Hanna Lehtinen is a graduate student in Comparative religion in Turku University, Finland, and works as an intern in the Southern Africa –Nordic Office in Cape Town, South Africa. She is currently working on her MA thesis on religion, media and politics, using the Church of the Flying Spaghetti Monster and the Atheist Bus Campaign as case studies. Her research interests include parody religions, religious and secular identities, (science) communication and sustainable development. She has also written the essays Divine Inspiration Revisited and What should we do with the study of new religions? for the Religious Studies Project.

Fiction-Based Religions

The majority of those who identified as a Jedi on the 2001 UK census were mounting a more-or-less satirical or playful act of non-compliance; nevertheless, a certain proportion of those were telling the truth. How does a religion constructed from the fictional Star Wars universe problematise how we conceptualise other religions, and the stories they involve?

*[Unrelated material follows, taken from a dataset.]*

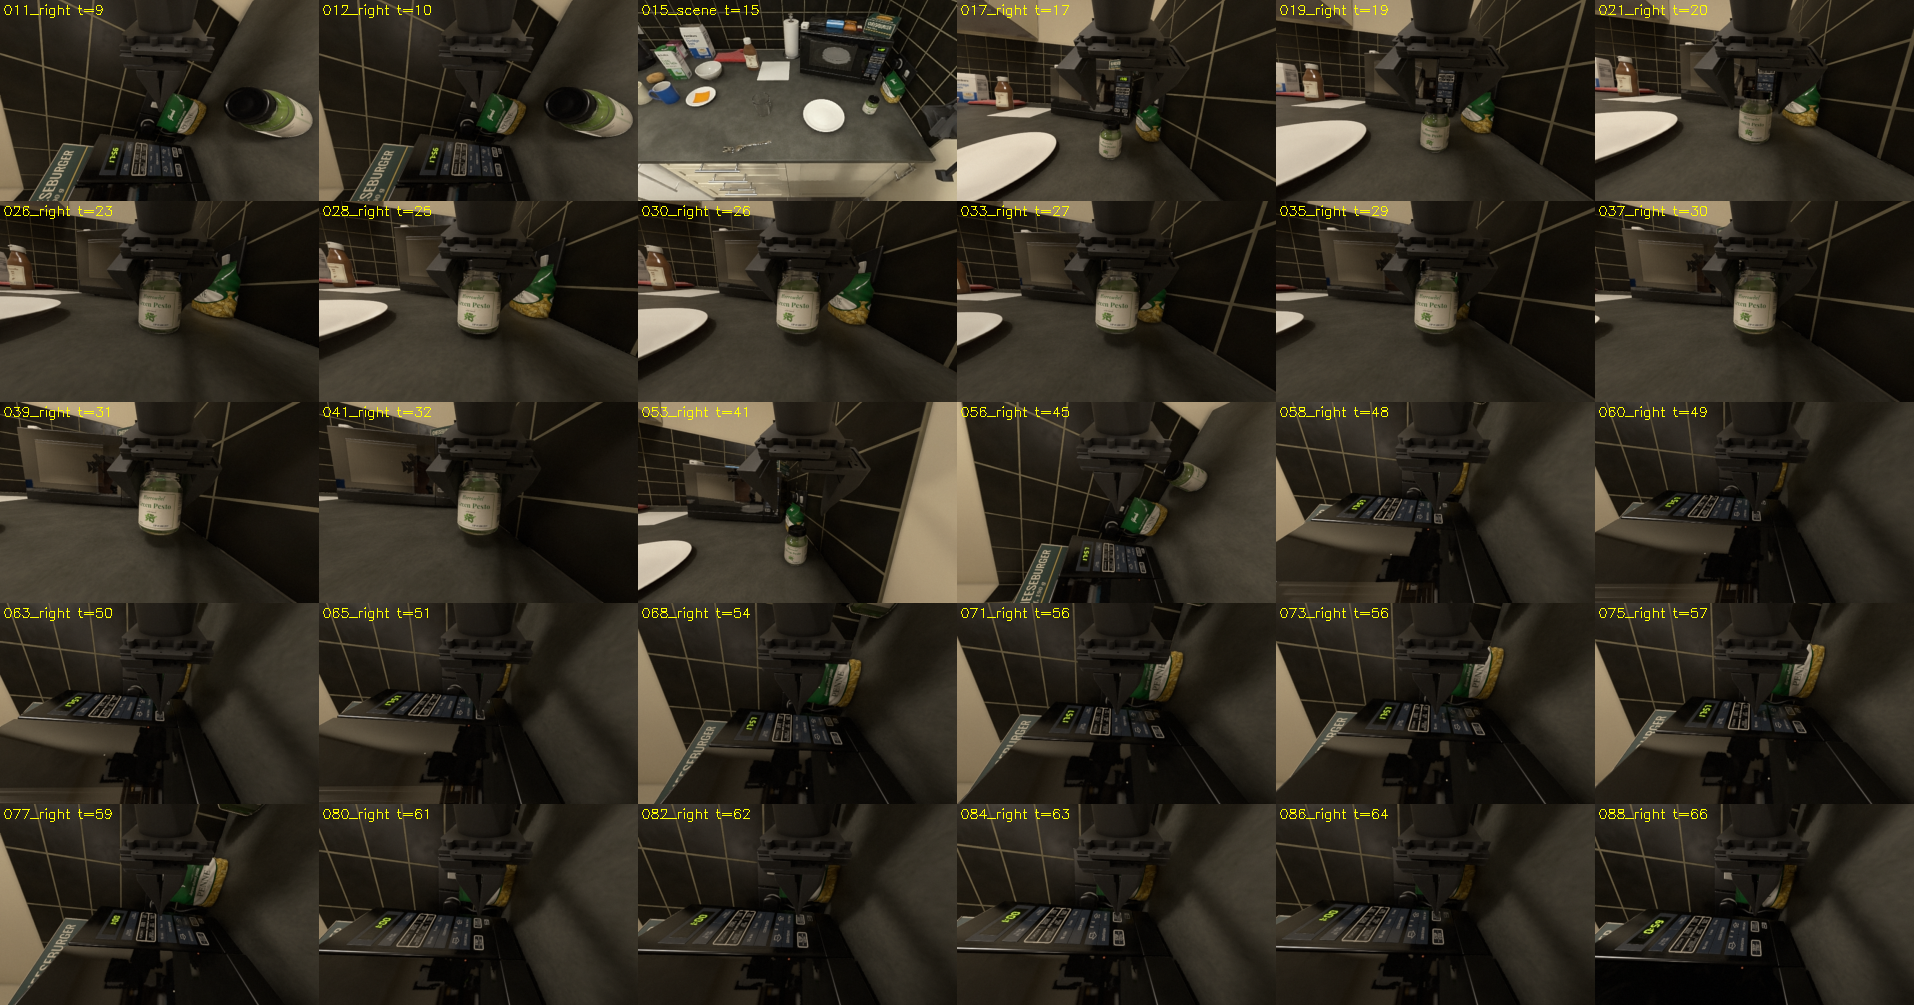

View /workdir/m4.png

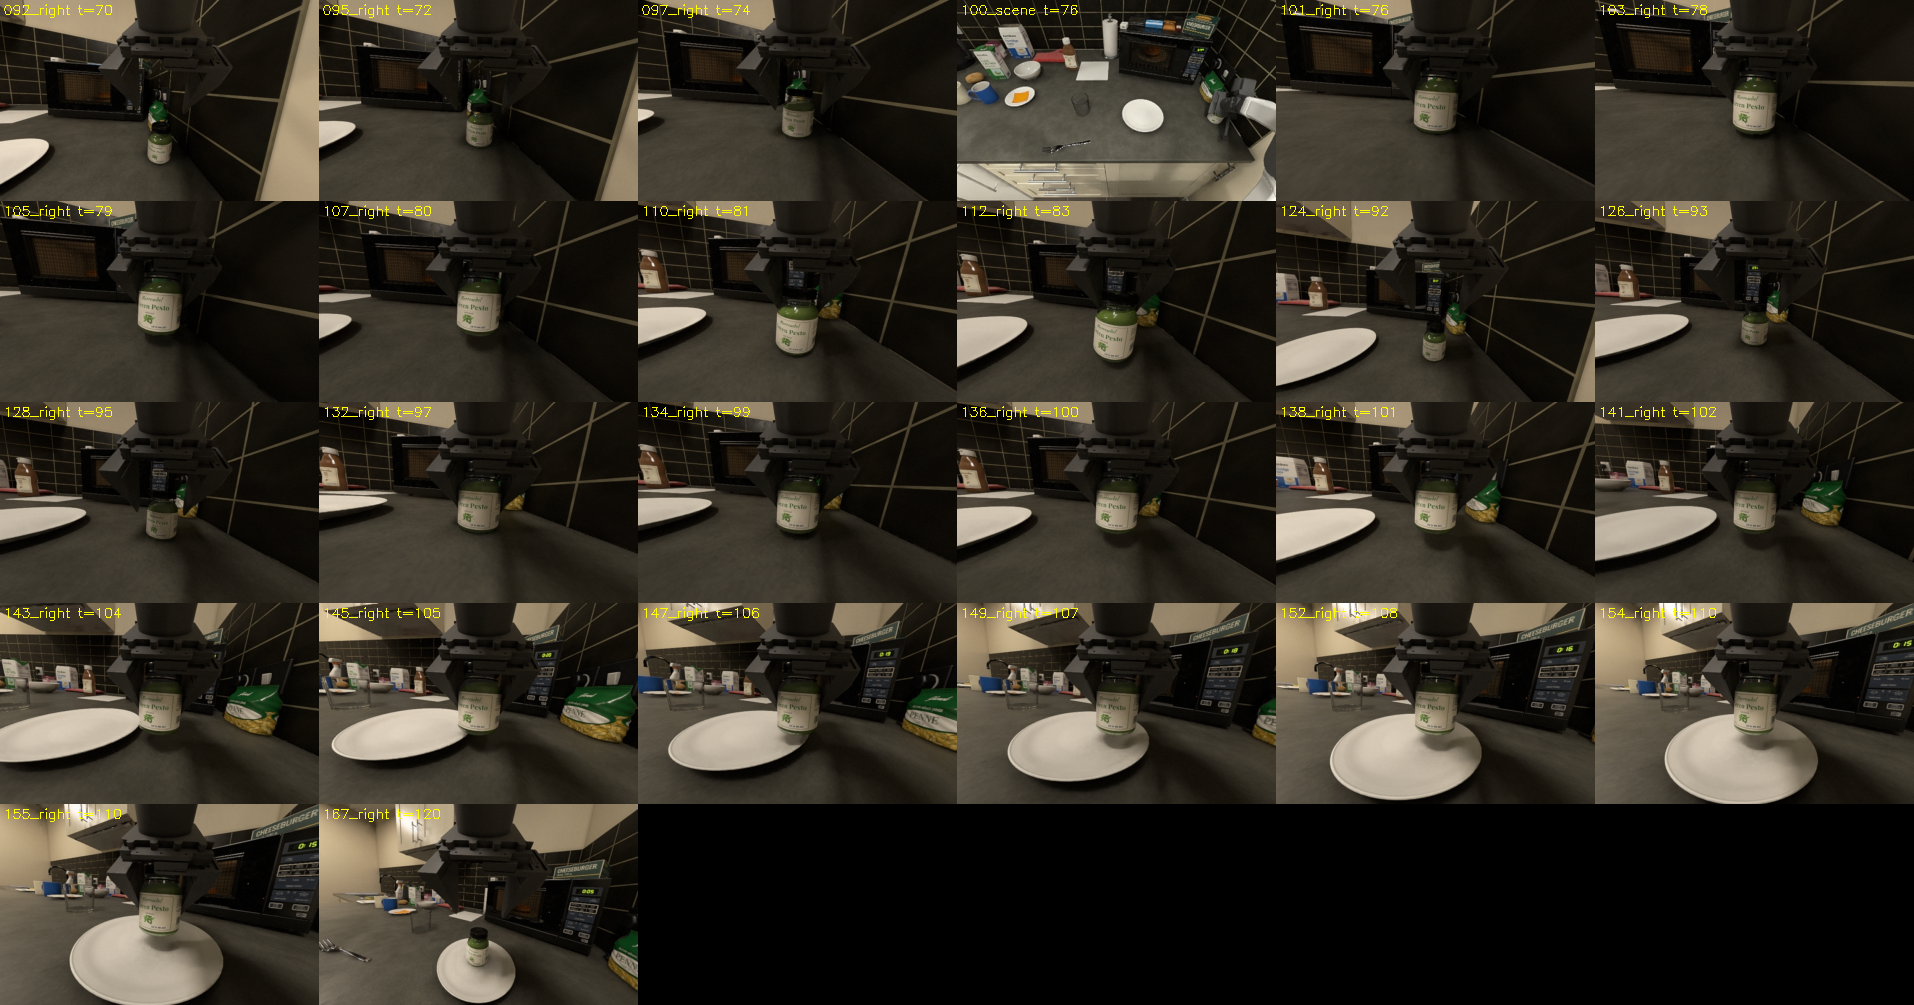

Divine Inspiration Revisited

 

When encountered for the first time, the idea of a fiction-based religion might seem quite ’far out’ and counter-intuitive. How is it possible to mix together religion (that, supposedly, deals with faith and so with a truth of some sort) and works of popular culture, which are clearly created by human imagination, and so are by definition not true?

And yet, this mixing does not seem to be a problem to the adherents of Jediism, Matrixism, and so forth. There are several groups that draw their inspiration from works of fiction, and yet declare religiosity. Apparently, fiction can offer inspiration to spiritual activities just as well as material traditionally regarded as spiritual and religious. What we seem to have at hand is a phenomenon that leaks out of our previous categories of religion, and in doing so poses a challenge to our understanding of religion and especially its connection to wider social and cultural phenomena.

The interview with Markus Davidsen explains comprehensively the basic ideas of a fiction-based religion. Davidsen defines a fiction-based religion as ”real religion in the real world, – which takes much of its inspiration from a fictional text”. Davidsen argues that these movements are more than fandom. For example, even though the adherents to Jediism do recognize the fact that Star Wars is fictional story, they still maintain that it refers to something that is real on some level. They might also argue, according to Davidsen, that all other religions are based on human invention as well, and so make the distinction between ‘real religion’ and their fiction-based religion less clear.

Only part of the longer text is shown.